La grève de 1947, arme des trusts

Les socialistes et les tenants du syndicalisme libre rongeaient leur frein dans la CGT ; à l’arrière-plan, il y a également les anarchistes et les trotskistes, qui espèrent pouvoir affaiblir à la moindre occasion le PCF.

Or, le PCF se retrouve profondément coincé par sa ligne de soumission au gaullisme. Il y a en effet une ligne républicaine assumée, le PCF se présentant comme le meilleur élève du régime républicain et encourageant la reprise de la production par tous les moyens. C’est une ligne de démocratie populaire mais totalement désaxée de par le fait que la question du pouvoir est totalement oubliée.

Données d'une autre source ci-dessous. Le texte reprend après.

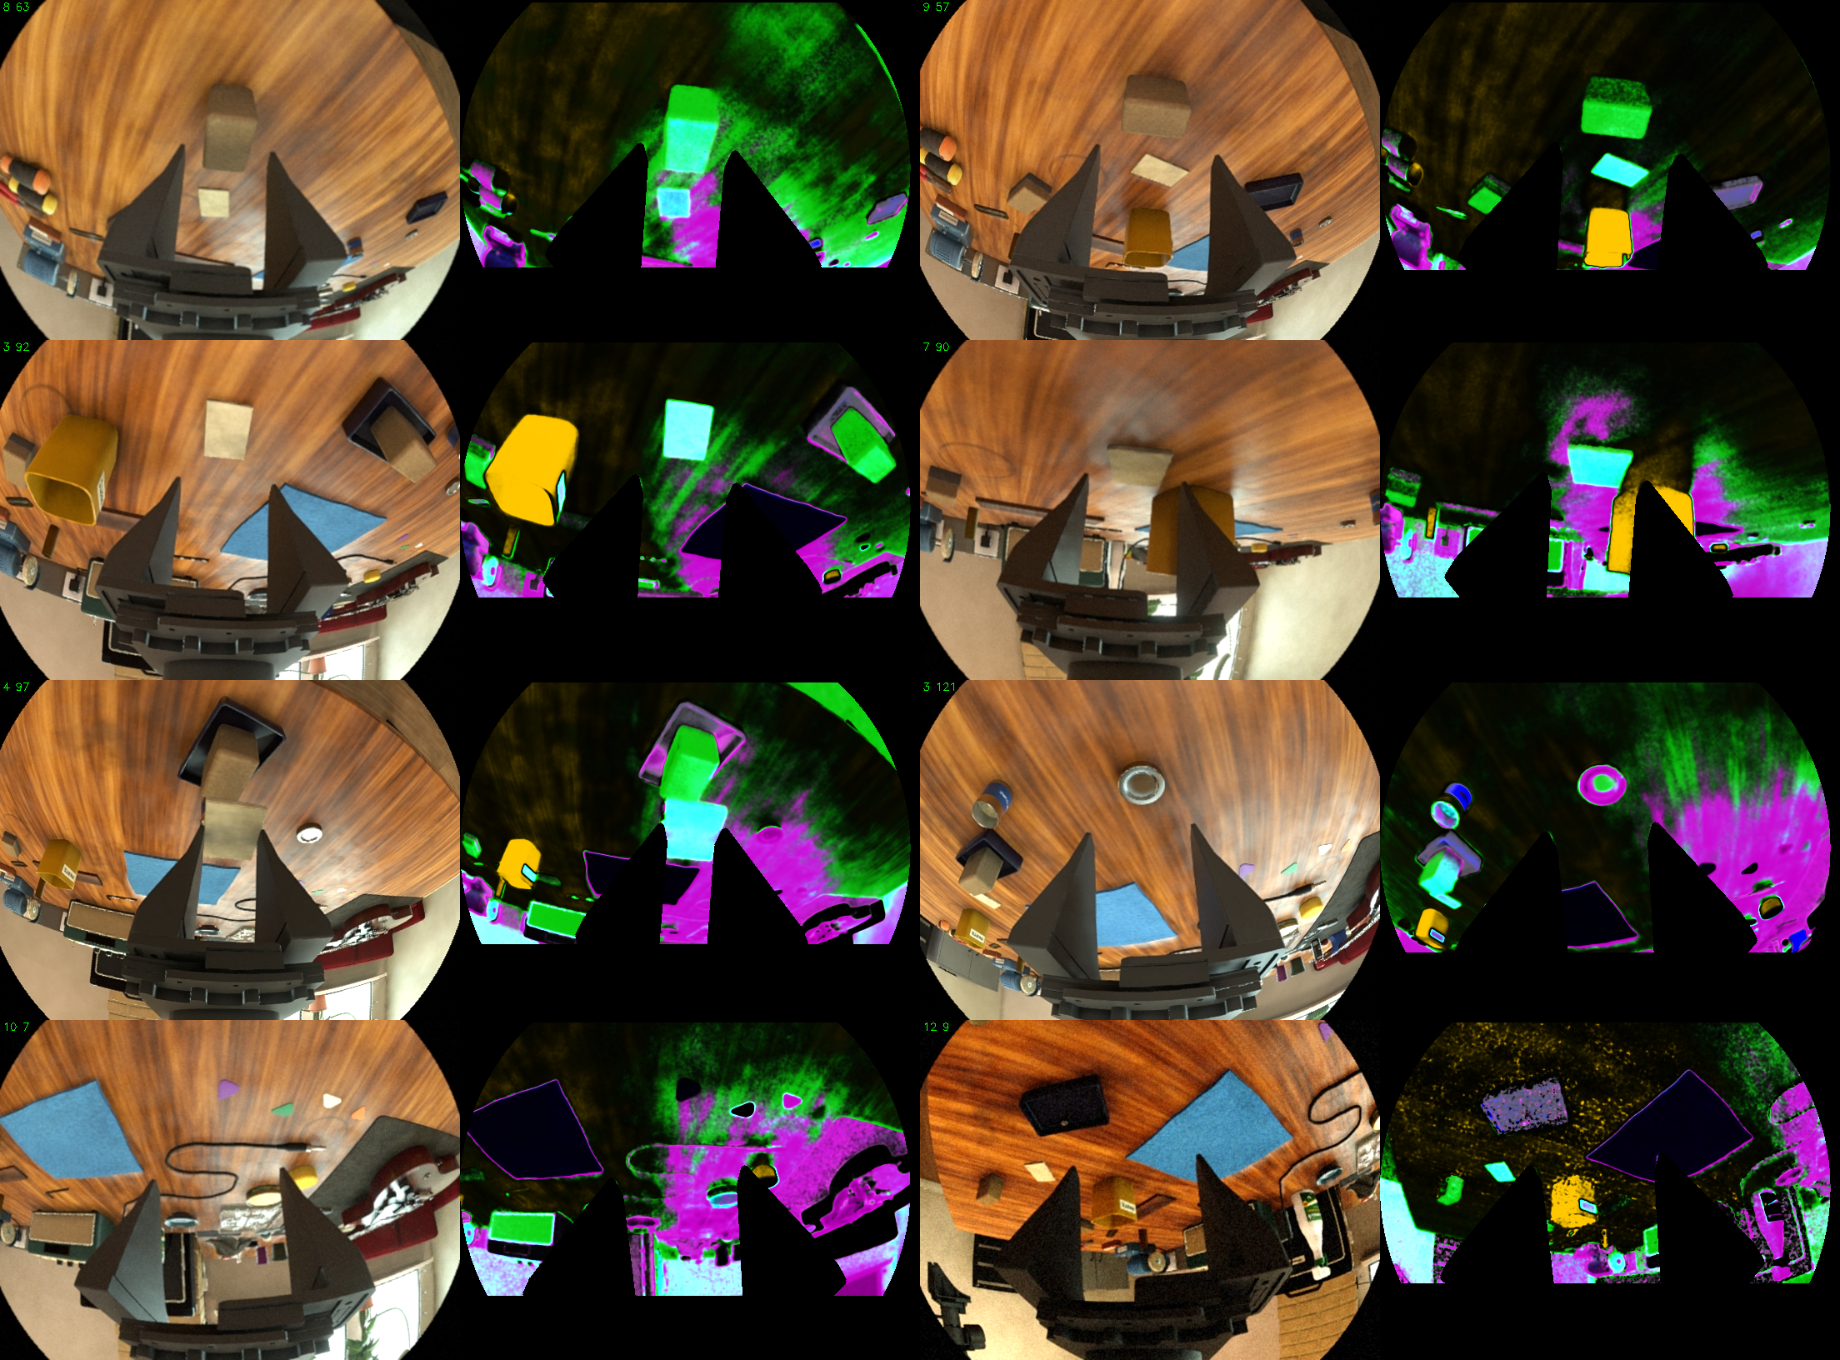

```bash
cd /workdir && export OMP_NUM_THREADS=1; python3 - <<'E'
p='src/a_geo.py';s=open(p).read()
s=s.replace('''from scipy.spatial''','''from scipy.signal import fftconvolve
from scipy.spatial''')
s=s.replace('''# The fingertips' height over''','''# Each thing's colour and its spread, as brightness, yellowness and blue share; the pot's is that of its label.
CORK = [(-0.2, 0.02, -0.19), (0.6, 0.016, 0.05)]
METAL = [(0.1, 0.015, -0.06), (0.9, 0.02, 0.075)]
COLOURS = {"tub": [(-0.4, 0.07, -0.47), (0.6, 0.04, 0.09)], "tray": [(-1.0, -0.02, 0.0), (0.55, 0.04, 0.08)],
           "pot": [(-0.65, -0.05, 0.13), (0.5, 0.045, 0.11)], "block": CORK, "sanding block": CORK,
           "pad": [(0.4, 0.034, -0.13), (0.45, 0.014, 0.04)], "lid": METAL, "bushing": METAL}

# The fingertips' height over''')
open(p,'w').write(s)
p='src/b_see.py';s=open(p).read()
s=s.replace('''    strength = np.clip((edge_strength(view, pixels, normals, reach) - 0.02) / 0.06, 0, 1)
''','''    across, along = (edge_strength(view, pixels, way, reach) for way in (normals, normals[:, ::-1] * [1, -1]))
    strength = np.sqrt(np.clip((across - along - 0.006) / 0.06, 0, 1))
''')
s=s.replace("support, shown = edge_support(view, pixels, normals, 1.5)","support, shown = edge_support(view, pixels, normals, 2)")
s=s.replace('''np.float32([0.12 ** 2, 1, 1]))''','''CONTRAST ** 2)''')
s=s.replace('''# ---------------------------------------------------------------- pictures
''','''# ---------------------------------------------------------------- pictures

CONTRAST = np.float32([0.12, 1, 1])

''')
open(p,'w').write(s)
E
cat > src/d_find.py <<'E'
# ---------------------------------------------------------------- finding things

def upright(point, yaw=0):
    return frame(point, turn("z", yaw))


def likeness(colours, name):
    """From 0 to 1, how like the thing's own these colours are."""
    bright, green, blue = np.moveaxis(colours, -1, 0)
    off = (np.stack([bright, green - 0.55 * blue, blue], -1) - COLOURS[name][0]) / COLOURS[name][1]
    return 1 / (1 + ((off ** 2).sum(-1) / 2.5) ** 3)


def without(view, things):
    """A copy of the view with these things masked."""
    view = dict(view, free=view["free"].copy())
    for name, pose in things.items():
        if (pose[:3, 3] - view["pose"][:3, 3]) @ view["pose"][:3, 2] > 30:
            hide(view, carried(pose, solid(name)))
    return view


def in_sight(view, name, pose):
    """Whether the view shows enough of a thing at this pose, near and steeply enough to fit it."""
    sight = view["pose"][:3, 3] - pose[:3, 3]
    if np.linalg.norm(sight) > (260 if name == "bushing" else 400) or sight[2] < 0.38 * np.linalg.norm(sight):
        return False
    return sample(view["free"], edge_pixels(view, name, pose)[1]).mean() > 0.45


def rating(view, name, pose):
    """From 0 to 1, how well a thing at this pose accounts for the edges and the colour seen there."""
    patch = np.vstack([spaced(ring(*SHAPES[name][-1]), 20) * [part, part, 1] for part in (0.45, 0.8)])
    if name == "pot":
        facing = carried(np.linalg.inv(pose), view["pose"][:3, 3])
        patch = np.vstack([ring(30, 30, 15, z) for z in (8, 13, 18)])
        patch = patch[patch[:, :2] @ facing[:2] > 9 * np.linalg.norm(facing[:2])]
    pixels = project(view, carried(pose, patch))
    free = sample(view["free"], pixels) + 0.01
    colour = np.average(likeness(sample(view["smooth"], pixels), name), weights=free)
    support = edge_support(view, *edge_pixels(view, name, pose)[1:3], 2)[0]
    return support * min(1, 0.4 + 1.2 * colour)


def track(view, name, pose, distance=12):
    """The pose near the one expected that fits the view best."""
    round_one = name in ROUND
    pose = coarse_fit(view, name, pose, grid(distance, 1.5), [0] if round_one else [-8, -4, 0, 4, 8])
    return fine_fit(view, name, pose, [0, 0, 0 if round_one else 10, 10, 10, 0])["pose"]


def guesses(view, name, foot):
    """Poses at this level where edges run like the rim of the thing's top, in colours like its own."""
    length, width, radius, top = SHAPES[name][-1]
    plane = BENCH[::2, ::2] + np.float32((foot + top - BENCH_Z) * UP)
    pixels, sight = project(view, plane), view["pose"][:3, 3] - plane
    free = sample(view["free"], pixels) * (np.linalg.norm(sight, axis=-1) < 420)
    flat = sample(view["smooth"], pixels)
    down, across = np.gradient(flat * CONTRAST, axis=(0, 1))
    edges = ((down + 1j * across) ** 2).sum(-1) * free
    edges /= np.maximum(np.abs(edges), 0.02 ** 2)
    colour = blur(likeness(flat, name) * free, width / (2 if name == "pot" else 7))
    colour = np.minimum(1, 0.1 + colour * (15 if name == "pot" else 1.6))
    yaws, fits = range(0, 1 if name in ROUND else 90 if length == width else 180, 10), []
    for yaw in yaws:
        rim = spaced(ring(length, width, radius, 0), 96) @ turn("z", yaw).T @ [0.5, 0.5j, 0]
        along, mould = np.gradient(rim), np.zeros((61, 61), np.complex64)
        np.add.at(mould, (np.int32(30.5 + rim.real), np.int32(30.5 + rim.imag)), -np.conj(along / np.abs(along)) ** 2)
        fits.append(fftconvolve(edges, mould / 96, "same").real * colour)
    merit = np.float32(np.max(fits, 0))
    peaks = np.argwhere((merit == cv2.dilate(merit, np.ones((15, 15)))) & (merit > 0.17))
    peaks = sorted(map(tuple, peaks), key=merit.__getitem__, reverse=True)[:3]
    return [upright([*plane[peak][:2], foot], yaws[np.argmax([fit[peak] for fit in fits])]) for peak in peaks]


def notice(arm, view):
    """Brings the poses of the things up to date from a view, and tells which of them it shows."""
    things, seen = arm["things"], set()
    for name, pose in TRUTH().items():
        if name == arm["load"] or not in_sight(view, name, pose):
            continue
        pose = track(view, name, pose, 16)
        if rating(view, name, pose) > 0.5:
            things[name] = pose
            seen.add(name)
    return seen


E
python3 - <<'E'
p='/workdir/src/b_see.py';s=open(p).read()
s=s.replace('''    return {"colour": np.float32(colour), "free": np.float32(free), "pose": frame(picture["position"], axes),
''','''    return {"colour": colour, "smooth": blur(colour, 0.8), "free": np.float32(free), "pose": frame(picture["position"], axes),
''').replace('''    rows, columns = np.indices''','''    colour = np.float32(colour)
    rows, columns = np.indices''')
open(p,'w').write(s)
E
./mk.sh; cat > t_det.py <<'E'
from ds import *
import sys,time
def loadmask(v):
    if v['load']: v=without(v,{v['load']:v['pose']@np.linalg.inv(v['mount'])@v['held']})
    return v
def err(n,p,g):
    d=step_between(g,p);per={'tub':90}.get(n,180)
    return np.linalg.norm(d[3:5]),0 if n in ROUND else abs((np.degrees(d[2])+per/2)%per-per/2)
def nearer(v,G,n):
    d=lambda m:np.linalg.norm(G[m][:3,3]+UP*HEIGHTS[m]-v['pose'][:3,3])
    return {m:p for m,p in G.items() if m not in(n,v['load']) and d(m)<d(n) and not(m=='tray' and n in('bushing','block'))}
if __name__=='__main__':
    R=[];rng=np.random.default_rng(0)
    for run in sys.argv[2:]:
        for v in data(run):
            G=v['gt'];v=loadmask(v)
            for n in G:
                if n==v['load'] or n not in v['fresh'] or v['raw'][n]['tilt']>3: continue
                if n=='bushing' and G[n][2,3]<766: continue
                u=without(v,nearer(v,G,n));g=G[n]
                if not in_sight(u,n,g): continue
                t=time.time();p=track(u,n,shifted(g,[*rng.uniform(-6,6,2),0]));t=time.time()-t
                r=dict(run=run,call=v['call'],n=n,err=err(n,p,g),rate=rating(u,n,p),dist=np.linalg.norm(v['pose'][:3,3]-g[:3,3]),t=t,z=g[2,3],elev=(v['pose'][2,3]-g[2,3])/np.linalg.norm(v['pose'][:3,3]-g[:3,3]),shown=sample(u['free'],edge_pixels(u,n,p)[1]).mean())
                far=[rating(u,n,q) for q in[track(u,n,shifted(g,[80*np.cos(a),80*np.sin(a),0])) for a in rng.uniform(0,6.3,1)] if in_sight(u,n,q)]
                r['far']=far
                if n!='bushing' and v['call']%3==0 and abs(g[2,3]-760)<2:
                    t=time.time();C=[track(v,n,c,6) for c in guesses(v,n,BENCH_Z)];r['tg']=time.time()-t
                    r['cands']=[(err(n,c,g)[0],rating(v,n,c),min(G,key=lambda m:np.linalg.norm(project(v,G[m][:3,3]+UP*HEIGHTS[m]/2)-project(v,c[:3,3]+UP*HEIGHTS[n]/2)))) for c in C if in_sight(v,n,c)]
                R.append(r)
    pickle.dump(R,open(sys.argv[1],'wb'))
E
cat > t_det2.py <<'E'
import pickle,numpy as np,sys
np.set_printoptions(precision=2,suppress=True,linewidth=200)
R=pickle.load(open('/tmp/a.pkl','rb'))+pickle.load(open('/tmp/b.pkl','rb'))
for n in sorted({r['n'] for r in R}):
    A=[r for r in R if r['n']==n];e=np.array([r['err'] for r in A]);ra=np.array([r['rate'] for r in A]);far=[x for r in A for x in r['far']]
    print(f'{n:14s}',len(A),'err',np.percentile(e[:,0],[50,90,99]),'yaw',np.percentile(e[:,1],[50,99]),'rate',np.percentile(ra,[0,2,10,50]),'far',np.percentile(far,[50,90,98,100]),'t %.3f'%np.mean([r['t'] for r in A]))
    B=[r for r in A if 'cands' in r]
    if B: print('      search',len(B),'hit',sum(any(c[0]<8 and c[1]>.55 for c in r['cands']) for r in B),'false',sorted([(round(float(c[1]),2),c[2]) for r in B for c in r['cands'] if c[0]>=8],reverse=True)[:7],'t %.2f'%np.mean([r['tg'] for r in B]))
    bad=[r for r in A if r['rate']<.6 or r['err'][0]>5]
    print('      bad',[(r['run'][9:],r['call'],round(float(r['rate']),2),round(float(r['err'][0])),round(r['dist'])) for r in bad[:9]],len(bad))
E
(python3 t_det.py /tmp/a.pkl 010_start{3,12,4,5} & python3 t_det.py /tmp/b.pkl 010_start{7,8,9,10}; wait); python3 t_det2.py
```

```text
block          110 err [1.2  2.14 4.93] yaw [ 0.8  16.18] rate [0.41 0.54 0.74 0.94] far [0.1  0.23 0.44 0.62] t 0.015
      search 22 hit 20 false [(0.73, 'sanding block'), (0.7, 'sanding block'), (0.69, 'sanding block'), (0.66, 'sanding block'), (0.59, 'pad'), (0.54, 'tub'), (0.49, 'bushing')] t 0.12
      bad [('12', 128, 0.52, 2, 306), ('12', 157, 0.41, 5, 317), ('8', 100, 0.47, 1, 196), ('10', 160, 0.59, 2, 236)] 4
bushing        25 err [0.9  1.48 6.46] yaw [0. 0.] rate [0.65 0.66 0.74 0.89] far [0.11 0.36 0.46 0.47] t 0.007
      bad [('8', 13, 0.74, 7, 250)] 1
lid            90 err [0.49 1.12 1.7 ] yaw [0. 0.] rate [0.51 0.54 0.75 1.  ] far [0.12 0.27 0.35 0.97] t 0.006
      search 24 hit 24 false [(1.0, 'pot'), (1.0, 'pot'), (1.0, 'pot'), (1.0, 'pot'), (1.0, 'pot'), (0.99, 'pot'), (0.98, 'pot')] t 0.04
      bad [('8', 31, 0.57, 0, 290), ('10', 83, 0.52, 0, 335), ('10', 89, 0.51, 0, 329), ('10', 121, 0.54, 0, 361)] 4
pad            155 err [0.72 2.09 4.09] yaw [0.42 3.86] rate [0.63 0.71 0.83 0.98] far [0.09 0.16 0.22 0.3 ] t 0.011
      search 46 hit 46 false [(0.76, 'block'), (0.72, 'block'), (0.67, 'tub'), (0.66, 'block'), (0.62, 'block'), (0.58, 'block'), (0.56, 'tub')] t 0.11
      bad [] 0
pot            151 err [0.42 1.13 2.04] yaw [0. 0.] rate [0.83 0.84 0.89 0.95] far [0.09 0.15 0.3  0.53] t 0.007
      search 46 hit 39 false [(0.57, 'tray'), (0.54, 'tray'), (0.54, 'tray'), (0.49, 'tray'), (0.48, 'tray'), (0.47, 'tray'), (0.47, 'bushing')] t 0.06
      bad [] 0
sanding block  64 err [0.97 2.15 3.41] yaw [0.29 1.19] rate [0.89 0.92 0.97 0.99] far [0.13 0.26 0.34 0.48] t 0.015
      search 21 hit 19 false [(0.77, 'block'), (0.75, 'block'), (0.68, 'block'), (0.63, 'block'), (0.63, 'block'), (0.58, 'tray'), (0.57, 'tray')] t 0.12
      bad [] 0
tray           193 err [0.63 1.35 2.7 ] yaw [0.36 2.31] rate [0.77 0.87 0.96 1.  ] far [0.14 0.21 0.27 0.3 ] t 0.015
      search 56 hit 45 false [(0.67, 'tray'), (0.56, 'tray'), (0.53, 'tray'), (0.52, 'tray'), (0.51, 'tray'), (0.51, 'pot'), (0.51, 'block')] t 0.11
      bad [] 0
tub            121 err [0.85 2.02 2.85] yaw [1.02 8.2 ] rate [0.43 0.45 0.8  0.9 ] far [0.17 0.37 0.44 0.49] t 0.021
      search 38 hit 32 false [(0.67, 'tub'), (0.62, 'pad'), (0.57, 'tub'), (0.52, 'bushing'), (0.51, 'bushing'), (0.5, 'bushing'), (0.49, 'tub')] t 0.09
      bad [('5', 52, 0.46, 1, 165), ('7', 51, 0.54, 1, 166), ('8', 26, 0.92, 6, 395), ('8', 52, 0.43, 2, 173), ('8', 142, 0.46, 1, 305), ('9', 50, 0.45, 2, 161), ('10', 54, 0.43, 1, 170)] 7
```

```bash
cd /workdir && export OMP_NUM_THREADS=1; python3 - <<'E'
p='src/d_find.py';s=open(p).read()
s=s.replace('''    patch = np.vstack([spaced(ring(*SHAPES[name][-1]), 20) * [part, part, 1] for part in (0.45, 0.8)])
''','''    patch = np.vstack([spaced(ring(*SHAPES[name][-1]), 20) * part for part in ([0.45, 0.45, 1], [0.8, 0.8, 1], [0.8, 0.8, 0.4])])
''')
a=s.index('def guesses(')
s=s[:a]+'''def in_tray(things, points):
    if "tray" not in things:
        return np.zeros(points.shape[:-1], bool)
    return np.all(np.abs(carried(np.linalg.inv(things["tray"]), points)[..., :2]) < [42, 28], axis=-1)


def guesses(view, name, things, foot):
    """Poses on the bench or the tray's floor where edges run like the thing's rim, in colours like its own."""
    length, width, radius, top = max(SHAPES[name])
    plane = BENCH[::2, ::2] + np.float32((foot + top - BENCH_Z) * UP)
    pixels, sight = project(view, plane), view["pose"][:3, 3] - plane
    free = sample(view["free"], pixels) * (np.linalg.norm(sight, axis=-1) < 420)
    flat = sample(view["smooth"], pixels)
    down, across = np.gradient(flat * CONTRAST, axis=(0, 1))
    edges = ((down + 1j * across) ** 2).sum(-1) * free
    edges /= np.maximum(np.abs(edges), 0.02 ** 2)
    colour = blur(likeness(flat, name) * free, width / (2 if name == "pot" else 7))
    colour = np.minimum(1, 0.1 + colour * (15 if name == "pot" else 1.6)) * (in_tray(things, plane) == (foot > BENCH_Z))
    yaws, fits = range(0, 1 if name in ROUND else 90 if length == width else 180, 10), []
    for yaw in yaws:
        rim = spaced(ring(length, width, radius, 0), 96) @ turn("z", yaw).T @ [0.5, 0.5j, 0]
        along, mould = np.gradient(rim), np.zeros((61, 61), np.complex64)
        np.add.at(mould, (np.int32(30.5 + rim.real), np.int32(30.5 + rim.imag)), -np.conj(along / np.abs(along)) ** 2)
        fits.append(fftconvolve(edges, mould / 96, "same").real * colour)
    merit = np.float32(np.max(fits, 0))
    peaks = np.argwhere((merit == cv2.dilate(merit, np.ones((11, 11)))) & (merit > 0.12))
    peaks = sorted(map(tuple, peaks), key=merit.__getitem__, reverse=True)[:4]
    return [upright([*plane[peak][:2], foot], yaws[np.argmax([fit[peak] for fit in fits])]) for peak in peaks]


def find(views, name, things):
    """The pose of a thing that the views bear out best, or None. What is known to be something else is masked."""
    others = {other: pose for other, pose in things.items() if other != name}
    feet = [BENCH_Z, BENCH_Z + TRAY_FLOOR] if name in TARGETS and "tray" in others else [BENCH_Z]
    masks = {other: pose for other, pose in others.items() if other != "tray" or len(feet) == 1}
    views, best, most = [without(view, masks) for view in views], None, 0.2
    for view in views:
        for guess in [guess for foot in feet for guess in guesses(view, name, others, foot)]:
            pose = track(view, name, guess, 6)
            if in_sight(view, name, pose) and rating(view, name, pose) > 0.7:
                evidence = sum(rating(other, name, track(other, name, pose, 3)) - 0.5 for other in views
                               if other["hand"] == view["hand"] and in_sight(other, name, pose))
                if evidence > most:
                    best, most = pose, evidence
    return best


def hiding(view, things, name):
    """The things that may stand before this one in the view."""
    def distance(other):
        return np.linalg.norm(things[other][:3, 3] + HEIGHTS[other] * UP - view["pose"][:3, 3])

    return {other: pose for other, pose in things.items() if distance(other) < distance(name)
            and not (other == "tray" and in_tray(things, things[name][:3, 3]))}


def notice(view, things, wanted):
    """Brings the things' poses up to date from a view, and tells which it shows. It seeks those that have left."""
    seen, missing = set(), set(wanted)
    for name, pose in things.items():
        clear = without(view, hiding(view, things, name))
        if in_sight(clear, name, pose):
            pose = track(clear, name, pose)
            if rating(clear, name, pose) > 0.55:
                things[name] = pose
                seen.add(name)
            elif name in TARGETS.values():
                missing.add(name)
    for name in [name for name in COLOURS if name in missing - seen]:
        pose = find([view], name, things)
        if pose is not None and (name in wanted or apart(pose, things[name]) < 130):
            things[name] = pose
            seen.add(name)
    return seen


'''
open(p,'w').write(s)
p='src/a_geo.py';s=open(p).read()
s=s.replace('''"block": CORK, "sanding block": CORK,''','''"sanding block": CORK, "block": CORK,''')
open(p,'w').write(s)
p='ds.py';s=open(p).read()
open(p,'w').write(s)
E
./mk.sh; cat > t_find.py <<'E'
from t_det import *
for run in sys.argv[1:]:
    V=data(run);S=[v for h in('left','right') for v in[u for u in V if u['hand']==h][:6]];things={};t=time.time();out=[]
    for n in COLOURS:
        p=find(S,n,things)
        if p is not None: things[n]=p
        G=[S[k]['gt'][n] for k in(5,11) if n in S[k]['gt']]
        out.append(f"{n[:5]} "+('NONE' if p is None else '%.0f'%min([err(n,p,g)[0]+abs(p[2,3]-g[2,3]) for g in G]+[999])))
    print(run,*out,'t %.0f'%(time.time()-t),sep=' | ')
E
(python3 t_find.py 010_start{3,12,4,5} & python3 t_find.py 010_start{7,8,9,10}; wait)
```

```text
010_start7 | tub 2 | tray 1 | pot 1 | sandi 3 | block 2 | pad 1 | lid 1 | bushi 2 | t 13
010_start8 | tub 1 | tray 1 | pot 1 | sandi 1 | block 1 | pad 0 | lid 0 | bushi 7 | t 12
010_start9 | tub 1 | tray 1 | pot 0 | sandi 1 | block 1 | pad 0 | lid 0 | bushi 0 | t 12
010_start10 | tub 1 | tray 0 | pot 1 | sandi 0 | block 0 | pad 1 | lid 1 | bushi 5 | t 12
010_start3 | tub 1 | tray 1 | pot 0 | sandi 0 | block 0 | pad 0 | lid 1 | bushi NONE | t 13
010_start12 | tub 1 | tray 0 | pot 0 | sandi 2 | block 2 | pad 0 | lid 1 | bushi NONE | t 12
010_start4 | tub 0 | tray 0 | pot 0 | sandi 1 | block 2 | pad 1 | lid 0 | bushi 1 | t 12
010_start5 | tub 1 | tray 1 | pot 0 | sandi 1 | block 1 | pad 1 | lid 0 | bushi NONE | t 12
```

La bataille de la production, publié en 1946

Cette conception développée par Maurice Thorez l’emporte cependant entièrement dans le PCF. Victorin Duguet, mineur devenu secrétaire fédéral CGT, puis président des Charbonnages de France, explique en mars 1947 :

« Ce que je vais vous dire vous paraîtra dur, mais il faut que vous produisiez davantage. La nationalisation des mines n’est pas un échec : il faut faire la preuve que le rendement, le prix de revient, l’ordre et la discipline sont meilleurs qu’avant guerre, sinon il en sera fini des Houillères nationales. »

Or, non seulement la ligne est incohérente, mais en plus les masses ne la comprennent pas pour une partie significative. Il s’ensuit une incompréhension fondamentale de la position du PCF et des séries de grèves.

Cela produisit un espace dans lequel va se précipiter l’ultra-gauche, qui profite du désarroi des masses alors que le marché noir est encore là, que la production n’atteint le niveau de 1938 que vers fin 1949, que les prix ont été par multiplié quatre, cinq, six par rapport à l’avant-guerre, les salaires seulement par entre trois et quatre.

Au moyen de la démagogie et du rejet de toute analyse politique de la situation, l’ultra-gauche anarchiste et trotskistes lance des initiatives de lutte, soutenues par les tenants du syndicalisme libre voyant un espace pour affirmer la nature purement « syndicale » de la CGT.

Au mois d’août 1946, les Postes et Télécommunications entrent en grève. Elle se termine rapidement par un succès après un énorme élan, mais le PCF a tout compris : il sait que la « minorité » de la CGT a été au cœur d’une véritable tentative de déstabilisation, à la fois sociale et syndicale.

Elle a d’ailleurs formé indépendamment un Comité national de grève. Les socialistes embraient d’ailleurs aussi et dans l’organe Le Populaire, on appelle en août à une CGT au-dessus des partis politiques.

L’opération est une réussite : le Comité national de grève entraîne peu après 15 000 personnes hors de la CGT, la moitié formant un Comité d’action syndicaliste (CAS) en décembre 1946 dont le dirigeant était Camille Mourguès, issu de la gauche pro-trotskiste de la SFIO qui forma en 1938 le Parti socialiste ouvrier et paysan. Son premier inscrit fut Jean Mathé, secrétaire général du Syndicat national des agents des PTT en 1927 et qui ne participa pas à la Résistance.

D’autres CAS se constituèrent, comme CAS SNCF, Métaux, Transports, Hôpitaux, Alimentation.

Ce qui s’enclenchait était une véritable vague de grèves rendant l’ambiance explosive.


Nombre
de grèves
Nombre
de grévistes
Journées perdues
1946 528 180 000 386 000
1947 2 285 Pratiquement 3 millions 22 673 000
1948 1 425 Un peu plus de 6,5 millions 13 133 000

Les trotskistes réalisent alors un coup formidable : en avril 1947, ils déclenchent une grève dans les ateliers 6 et 18 de l’usine Renault-Billancourt. La CGT tente de relativiser, mais la conscience des masses est trop faible pour faire de la politique, alors que qui plus est la grève est appuyée par les socialistes (les Jeunesses socialistes apportant même une voiture avec des hauts-parleurs), les anarchistes, ainsi que la CFTC, le syndicat lié à l’Église catholique.

La CGT, déboussolé entre sa nature syndicale et son positionnement pro-PCF, s’enlise et échoue. Elle cède et suit le mouvement, privilégiant la tournure syndicaliste, pour réussir à prendre le dessus et arracher un accord.

Mais le PCF en paie le prix fort : il est exclu du gouvernement le 4 mai 1947 par le président du conseil Paul Ramadier, ce que confirme immédiatement le conseil national de la SFIO le 6 mai par 2529 mandats contre 2125.

Les trotskistes, eux, sont galvanisés et leurs trois principaux courants possèdent désormais une dynamique pour les cinquante prochaines années.